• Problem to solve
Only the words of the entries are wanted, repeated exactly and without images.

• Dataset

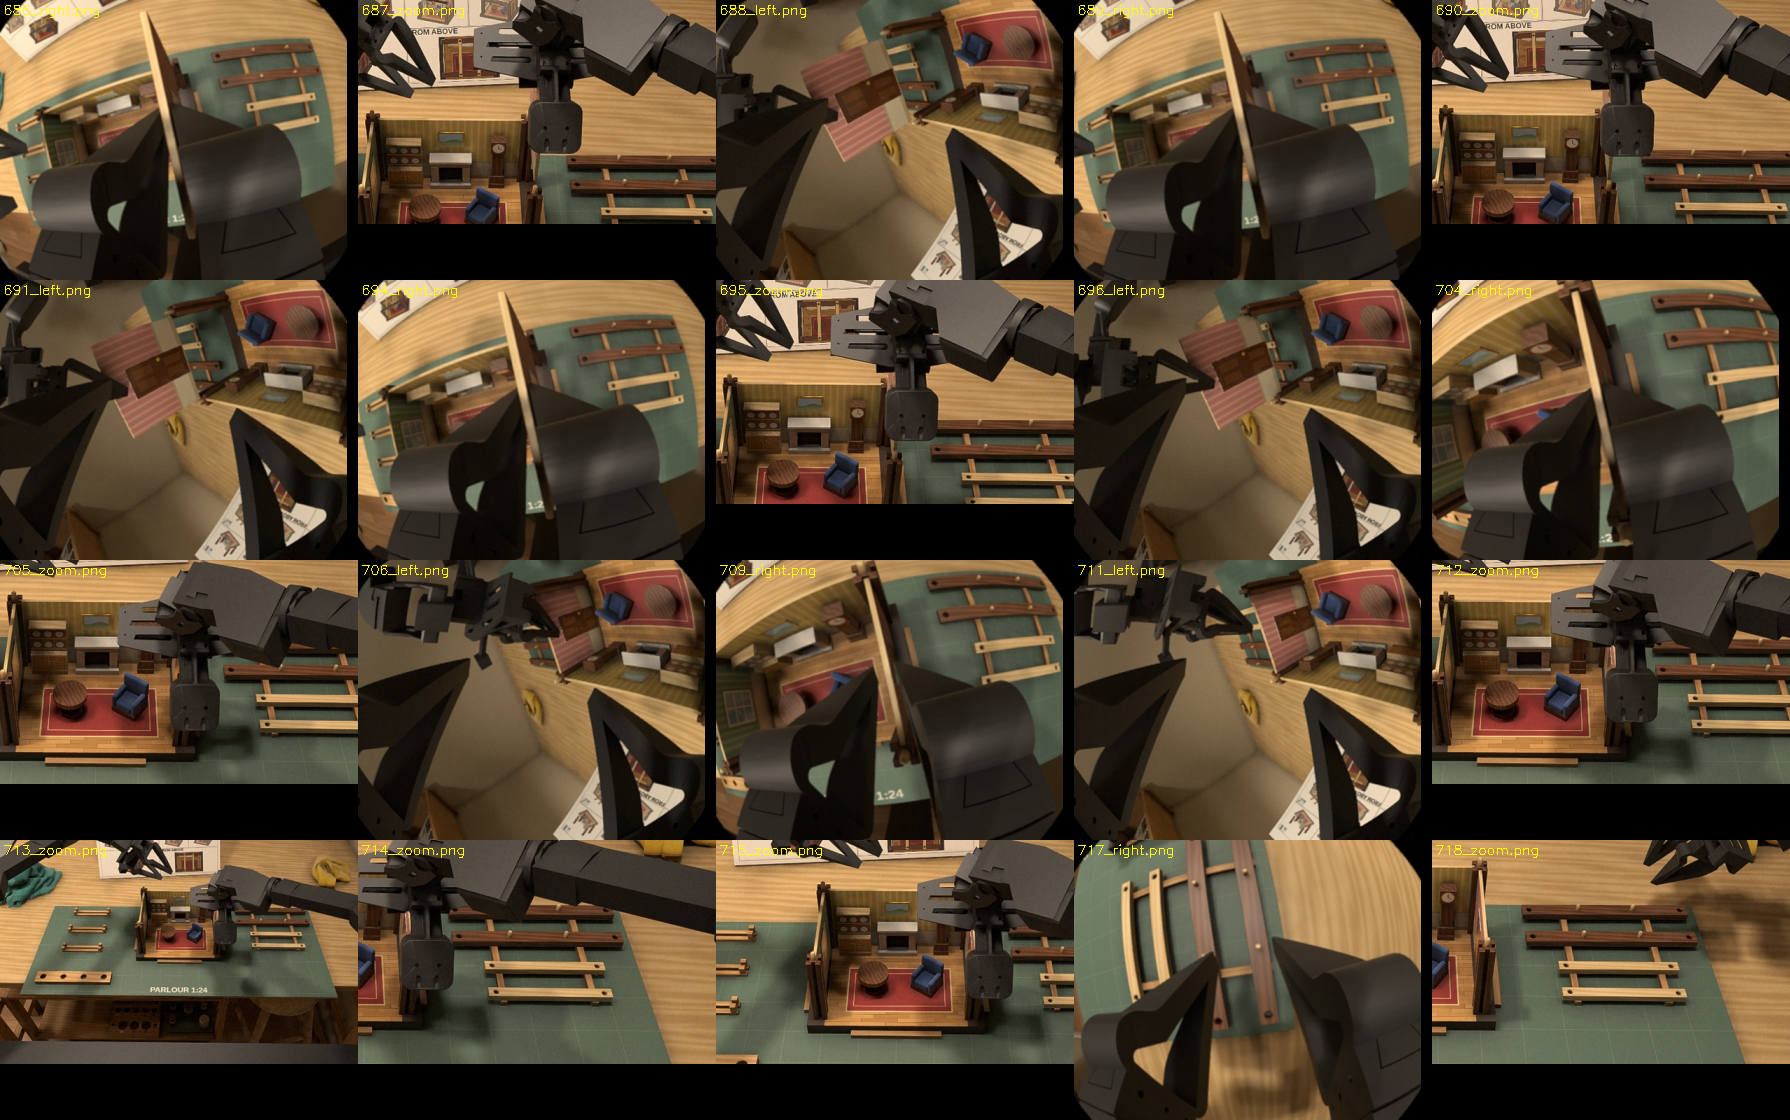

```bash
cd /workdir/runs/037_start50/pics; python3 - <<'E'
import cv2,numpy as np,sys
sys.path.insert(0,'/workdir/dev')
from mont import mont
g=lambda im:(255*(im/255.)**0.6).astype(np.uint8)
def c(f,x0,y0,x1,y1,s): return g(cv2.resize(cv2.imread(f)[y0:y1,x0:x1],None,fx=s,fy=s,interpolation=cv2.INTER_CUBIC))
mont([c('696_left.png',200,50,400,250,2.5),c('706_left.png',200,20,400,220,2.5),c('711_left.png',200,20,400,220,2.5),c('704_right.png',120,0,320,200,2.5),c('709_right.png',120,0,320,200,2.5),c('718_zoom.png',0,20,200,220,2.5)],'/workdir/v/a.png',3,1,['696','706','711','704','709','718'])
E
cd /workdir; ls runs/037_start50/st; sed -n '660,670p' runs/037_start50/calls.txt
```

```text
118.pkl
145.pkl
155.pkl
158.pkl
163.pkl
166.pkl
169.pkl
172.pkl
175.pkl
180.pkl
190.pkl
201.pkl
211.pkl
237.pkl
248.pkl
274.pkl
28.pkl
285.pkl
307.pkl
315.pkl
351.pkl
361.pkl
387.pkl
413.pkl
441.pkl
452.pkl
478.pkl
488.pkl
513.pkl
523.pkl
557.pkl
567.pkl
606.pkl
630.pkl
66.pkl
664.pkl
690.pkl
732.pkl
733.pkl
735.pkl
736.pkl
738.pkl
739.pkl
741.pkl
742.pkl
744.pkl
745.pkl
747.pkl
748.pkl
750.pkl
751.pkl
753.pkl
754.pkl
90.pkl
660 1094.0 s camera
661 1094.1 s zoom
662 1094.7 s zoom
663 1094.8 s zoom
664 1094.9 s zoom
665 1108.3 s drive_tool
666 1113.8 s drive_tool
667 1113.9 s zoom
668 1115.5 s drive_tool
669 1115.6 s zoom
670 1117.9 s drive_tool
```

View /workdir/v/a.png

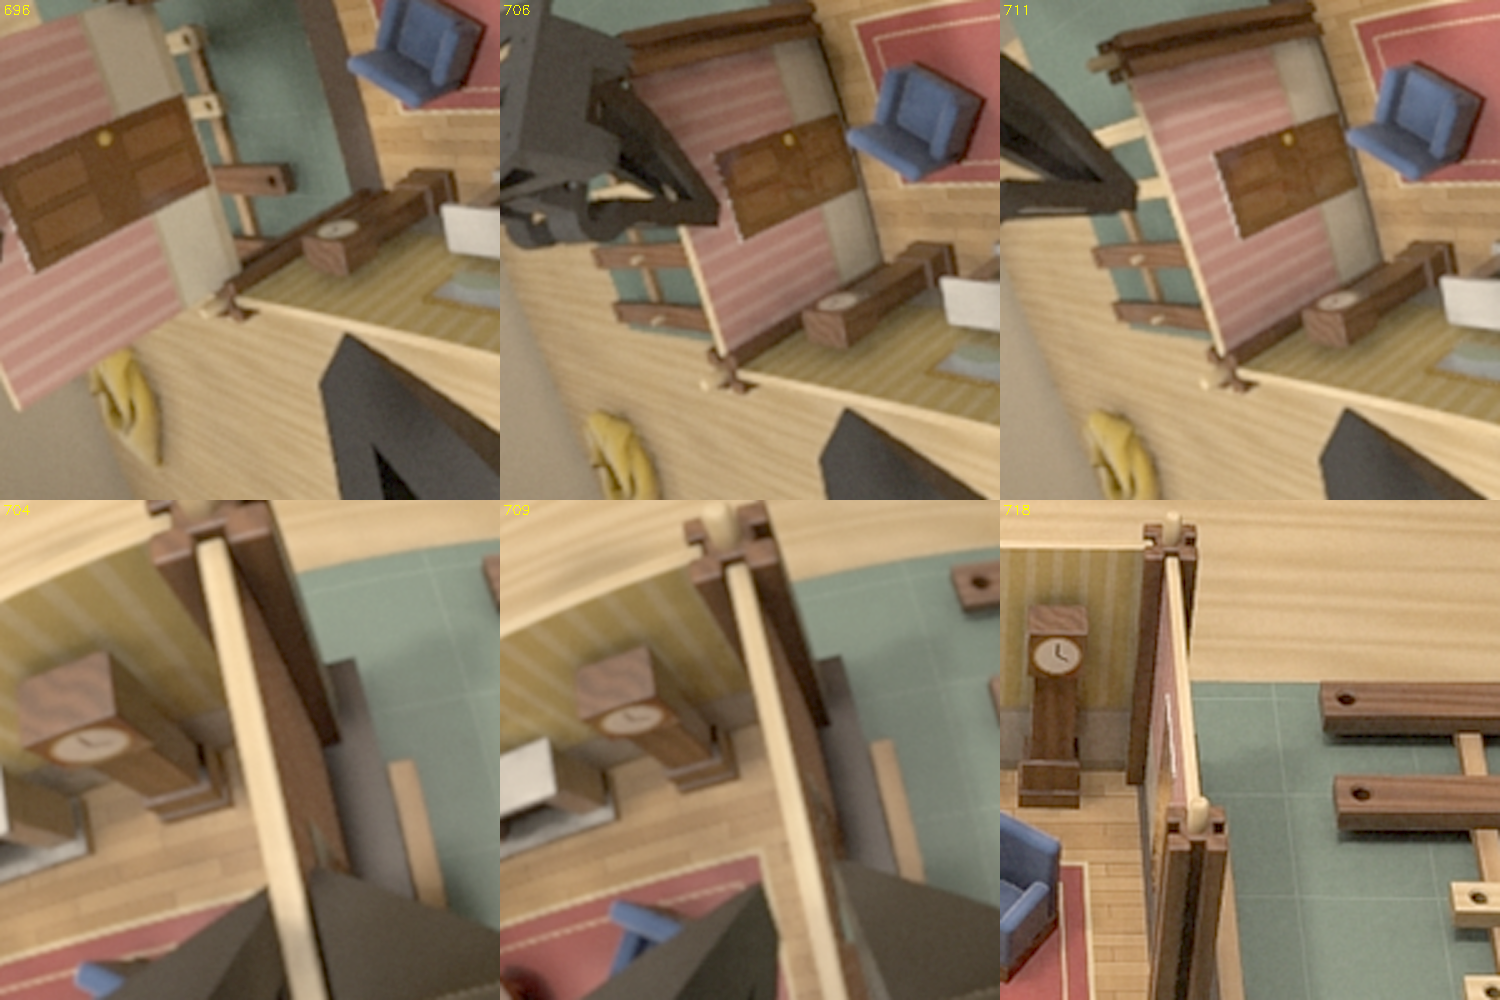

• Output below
```bash
cd /workdir/runs/037_start50/pics; python3 - <<'E'
import cv2,numpy as np,sys
sys.path.insert(0,'/workdir/dev')
from mont import mont
g=lambda im:(255*(im/255.)**0.6).astype(np.uint8)
def c(f,x0,y0,x1,y1,s): return g(cv2.resize(cv2.imread(f)[y0:y1,x0:x1],None,fx=s,fy=s,interpolation=cv2.INTER_CUBIC))
mont([c('696_left.png',200,50,400,250,2.5),c('706_left.png',200,20,400,220,2.5),c('711_left.png',200,20,400,220,2.5),c('704_right.png',120,0,320,200,2.5),c('709_right.png',120,0,320,200,2.5),c('718_zoom.png',0,20,200,220,2.5)],'/workdir/v/a.png',3,1,['696','706','711','704','709','718'])
E
cd /workdir; ls runs/037_start50/st; sed -n '660,670p' runs/037_start50/calls.txt
```

```text
118.pkl
145.pkl
155.pkl
158.pkl
163.pkl
166.pkl
169.pkl
172.pkl
175.pkl
180.pkl
190.pkl
201.pkl
211.pkl
237.pkl
248.pkl
274.pkl
28.pkl
285.pkl
307.pkl
315.pkl
351.pkl
361.pkl
387.pkl
413.pkl
441.pkl
452.pkl
478.pkl
488.pkl
513.pkl
523.pkl
557.pkl
567.pkl
606.pkl
630.pkl
66.pkl
664.pkl
690.pkl
732.pkl
733.pkl
735.pkl
736.pkl
738.pkl
739.pkl
741.pkl
742.pkl
744.pkl
745.pkl
747.pkl
748.pkl
750.pkl
751.pkl
753.pkl
754.pkl
90.pkl
660 1094.0 s camera
661 1094.1 s zoom
662 1094.7 s zoom
663 1094.8 s zoom
664 1094.9 s zoom
665 1108.3 s drive_tool
666 1113.8 s drive_tool
667 1113.9 s zoom
668 1115.5 s drive_tool
669 1115.6 s zoom
670 1117.9 s drive_tool
```

View /workdir/v/a.png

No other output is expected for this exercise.